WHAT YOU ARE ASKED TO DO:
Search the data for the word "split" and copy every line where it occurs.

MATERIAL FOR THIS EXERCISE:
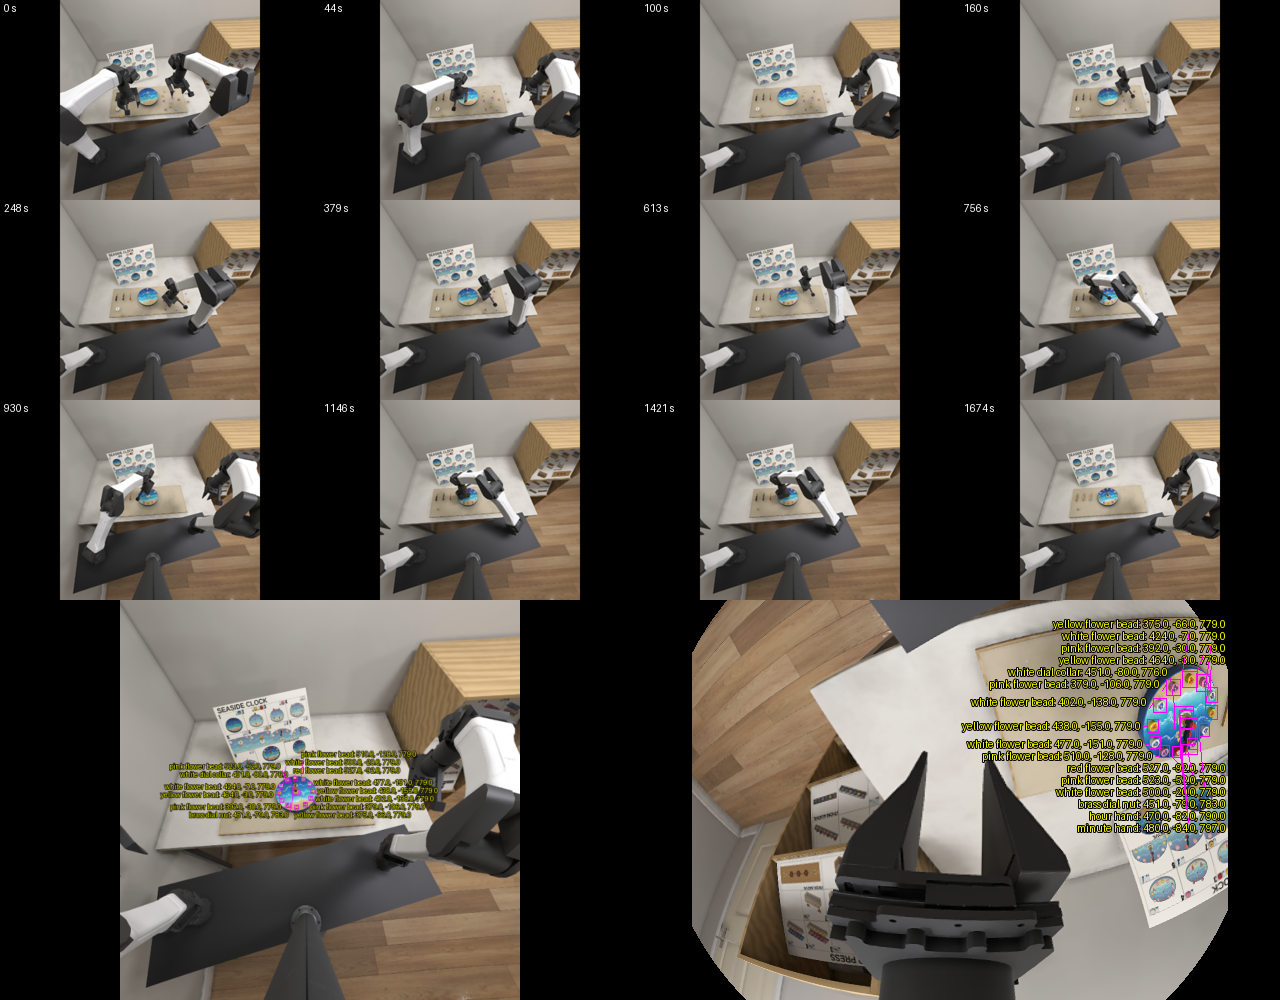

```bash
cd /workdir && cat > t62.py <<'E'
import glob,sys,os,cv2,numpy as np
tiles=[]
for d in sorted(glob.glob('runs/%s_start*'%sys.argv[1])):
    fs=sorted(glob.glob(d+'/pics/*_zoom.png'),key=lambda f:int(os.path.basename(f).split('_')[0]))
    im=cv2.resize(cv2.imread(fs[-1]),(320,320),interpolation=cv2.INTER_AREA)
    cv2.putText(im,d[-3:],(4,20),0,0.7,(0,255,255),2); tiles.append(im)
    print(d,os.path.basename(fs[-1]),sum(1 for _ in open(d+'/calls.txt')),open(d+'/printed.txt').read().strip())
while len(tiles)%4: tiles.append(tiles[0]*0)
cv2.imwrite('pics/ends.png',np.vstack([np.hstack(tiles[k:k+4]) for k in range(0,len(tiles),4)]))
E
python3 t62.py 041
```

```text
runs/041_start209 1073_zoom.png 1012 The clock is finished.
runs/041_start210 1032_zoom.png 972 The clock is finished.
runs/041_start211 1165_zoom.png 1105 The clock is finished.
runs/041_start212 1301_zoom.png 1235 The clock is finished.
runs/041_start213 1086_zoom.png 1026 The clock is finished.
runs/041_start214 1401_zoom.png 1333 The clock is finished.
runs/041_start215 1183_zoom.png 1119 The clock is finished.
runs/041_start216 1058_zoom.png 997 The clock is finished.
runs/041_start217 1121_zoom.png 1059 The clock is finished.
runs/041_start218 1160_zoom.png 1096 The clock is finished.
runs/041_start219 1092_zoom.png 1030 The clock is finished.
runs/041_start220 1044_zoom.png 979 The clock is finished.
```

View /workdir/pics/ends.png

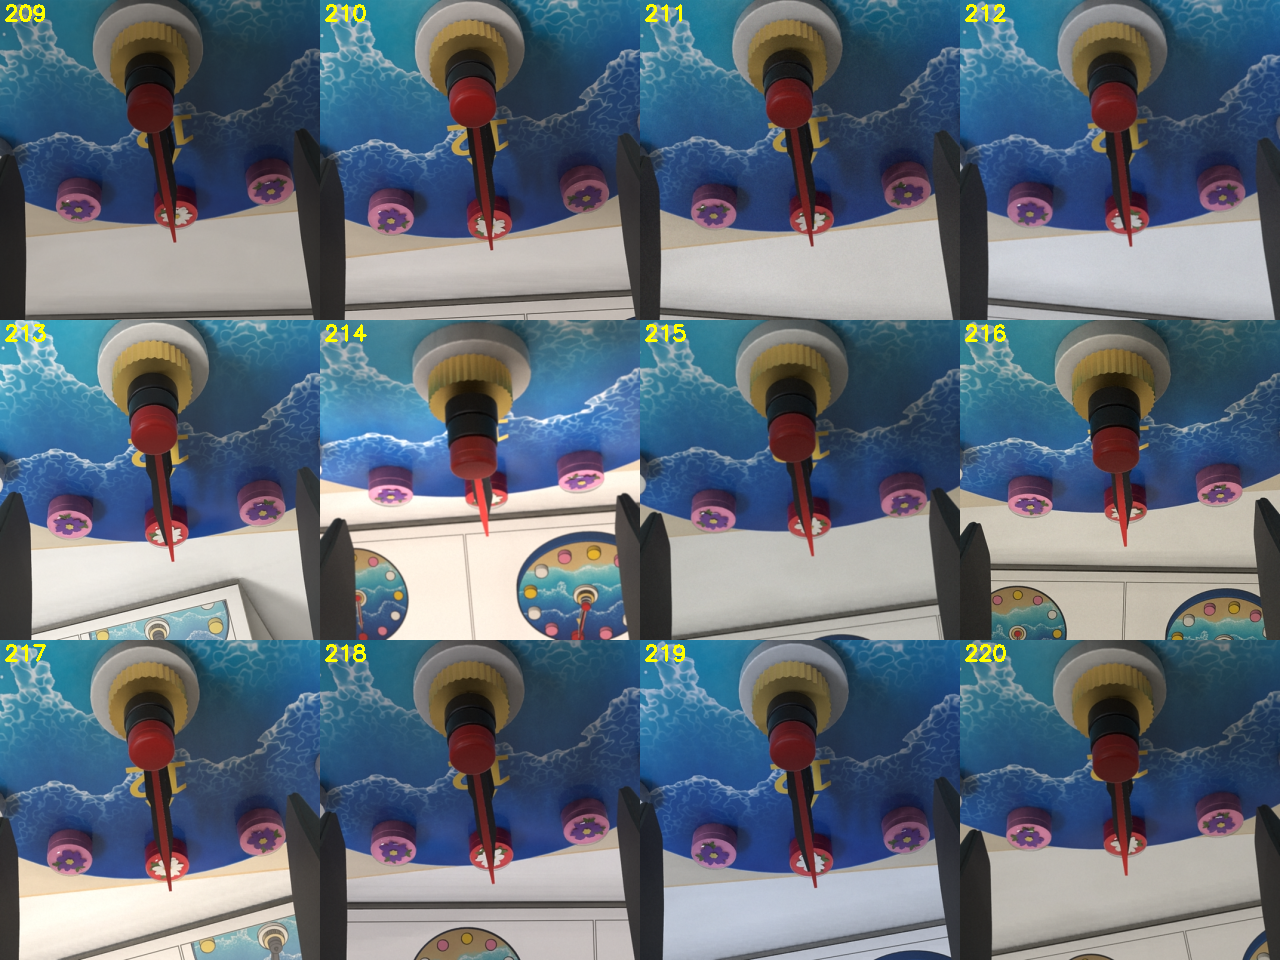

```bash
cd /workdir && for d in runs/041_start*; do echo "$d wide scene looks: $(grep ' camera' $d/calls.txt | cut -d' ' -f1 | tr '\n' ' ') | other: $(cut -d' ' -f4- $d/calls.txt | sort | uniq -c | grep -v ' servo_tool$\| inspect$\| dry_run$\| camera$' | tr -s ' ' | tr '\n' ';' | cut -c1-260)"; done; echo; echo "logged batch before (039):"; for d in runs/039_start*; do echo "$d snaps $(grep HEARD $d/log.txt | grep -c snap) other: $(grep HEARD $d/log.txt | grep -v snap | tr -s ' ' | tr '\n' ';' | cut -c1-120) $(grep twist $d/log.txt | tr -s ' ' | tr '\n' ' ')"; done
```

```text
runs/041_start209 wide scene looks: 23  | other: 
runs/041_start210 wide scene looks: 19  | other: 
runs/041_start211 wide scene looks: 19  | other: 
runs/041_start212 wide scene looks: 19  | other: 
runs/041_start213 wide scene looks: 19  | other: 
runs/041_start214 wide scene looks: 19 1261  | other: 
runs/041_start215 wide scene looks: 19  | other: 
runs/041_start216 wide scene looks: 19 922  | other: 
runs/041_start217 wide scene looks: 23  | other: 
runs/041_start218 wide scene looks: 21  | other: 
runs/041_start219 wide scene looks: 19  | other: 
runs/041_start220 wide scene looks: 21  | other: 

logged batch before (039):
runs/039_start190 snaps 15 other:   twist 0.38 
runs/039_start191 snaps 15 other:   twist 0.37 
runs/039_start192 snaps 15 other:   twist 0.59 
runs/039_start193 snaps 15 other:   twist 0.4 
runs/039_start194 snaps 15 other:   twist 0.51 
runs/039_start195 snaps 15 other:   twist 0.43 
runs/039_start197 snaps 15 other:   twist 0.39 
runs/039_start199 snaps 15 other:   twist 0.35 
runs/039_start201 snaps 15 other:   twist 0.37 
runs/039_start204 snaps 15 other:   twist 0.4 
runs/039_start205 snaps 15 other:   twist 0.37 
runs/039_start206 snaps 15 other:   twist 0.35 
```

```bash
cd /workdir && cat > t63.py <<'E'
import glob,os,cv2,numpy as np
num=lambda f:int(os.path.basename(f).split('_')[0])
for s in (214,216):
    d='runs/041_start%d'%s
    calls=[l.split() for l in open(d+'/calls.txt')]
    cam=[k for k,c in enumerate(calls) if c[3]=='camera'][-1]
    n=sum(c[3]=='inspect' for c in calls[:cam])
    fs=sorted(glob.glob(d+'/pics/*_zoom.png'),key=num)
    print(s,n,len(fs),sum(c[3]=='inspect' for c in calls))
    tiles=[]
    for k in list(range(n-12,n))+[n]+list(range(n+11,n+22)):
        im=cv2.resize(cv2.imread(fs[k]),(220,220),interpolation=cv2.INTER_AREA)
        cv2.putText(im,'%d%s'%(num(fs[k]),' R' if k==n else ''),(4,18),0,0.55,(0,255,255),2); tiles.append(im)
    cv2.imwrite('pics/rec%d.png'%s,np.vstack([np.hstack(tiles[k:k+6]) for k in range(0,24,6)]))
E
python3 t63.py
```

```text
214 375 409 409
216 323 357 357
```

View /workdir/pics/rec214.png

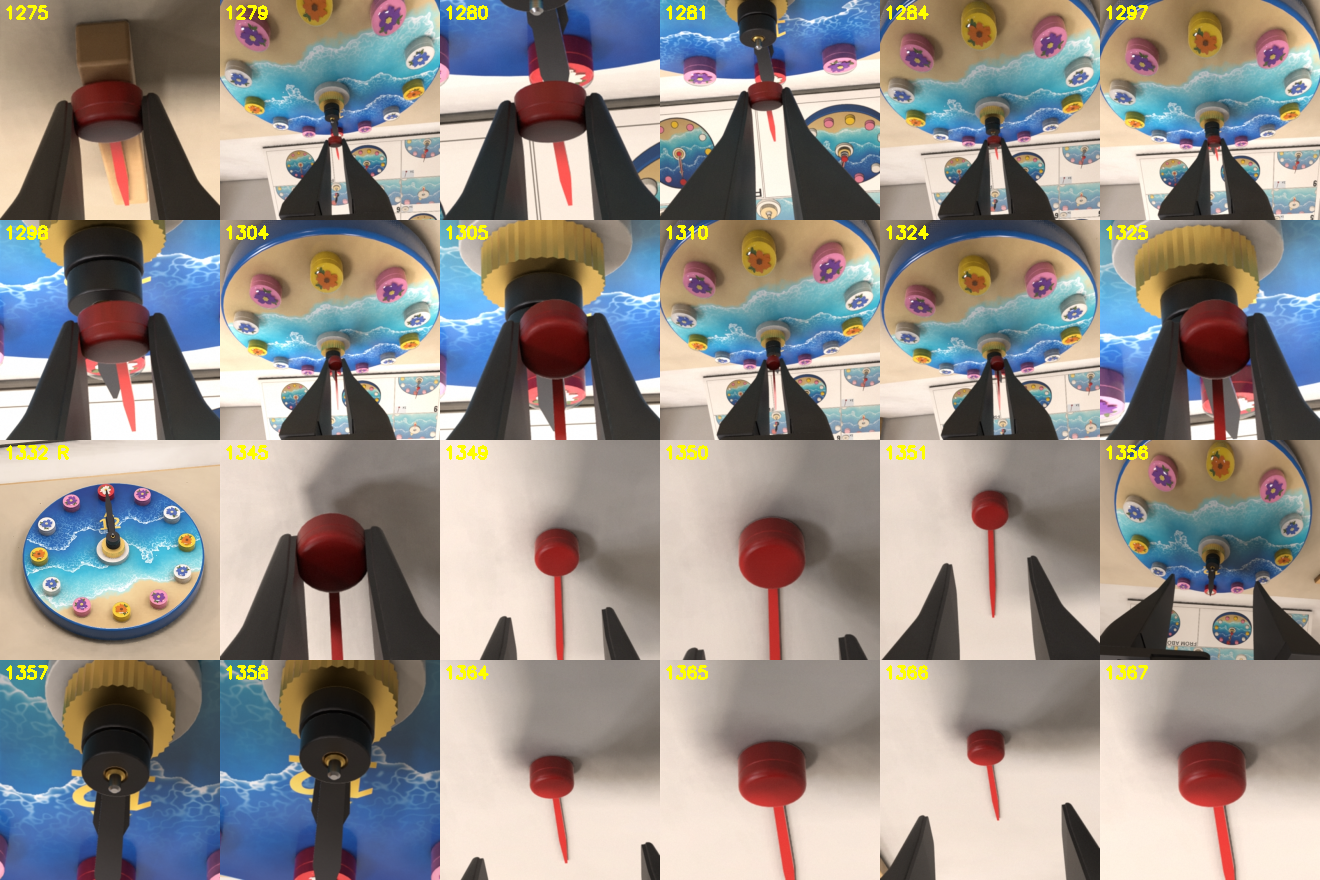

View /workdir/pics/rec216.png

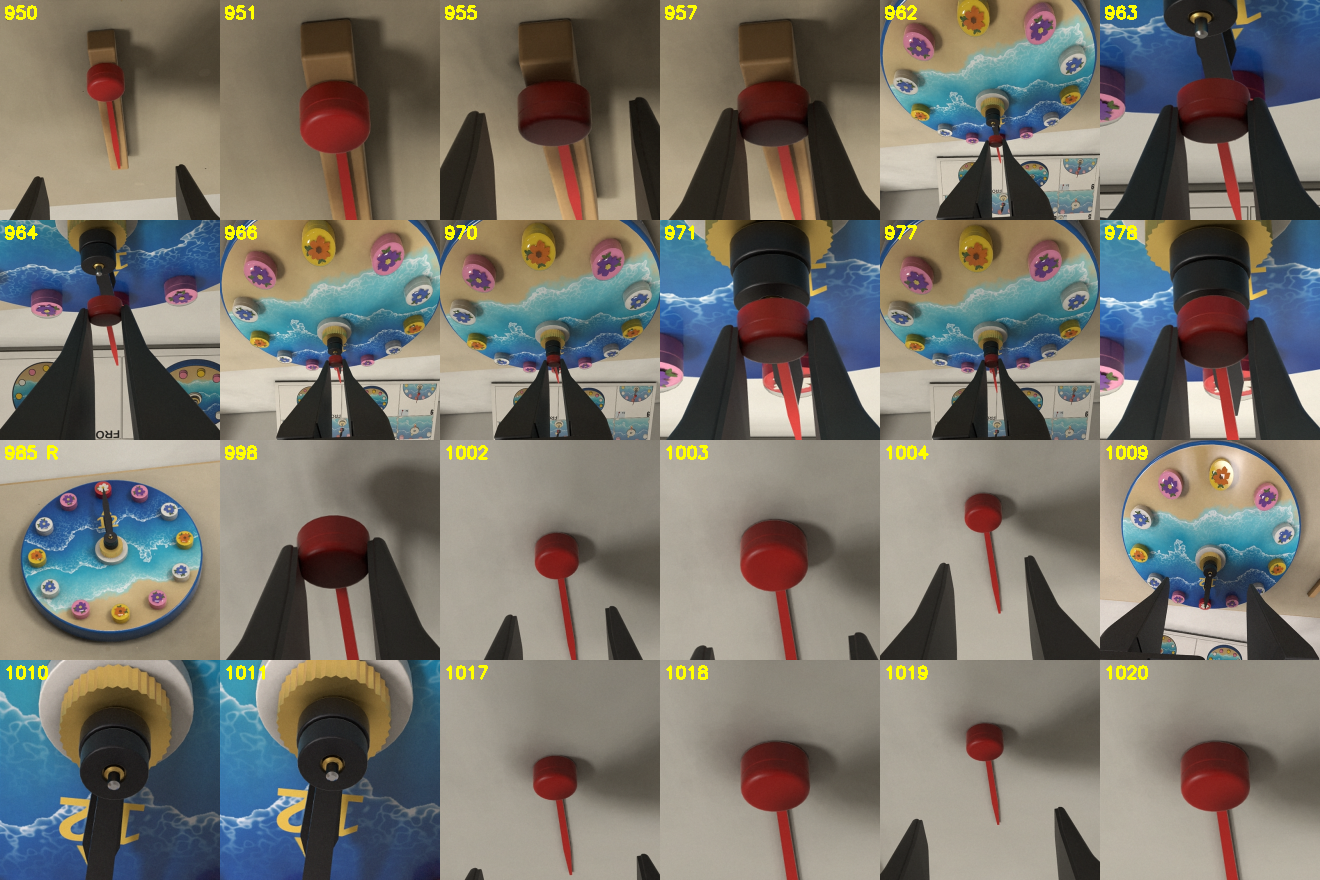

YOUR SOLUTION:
    fs=sorted(glob.glob(d+'/pics/*_zoom.png'),key=lambda f:int(os.path.basename(f).split('_')[0]))
num=lambda f:int(os.path.basename(f).split('_')[0])
    calls=[l.split() for l in open(d+'/calls.txt')]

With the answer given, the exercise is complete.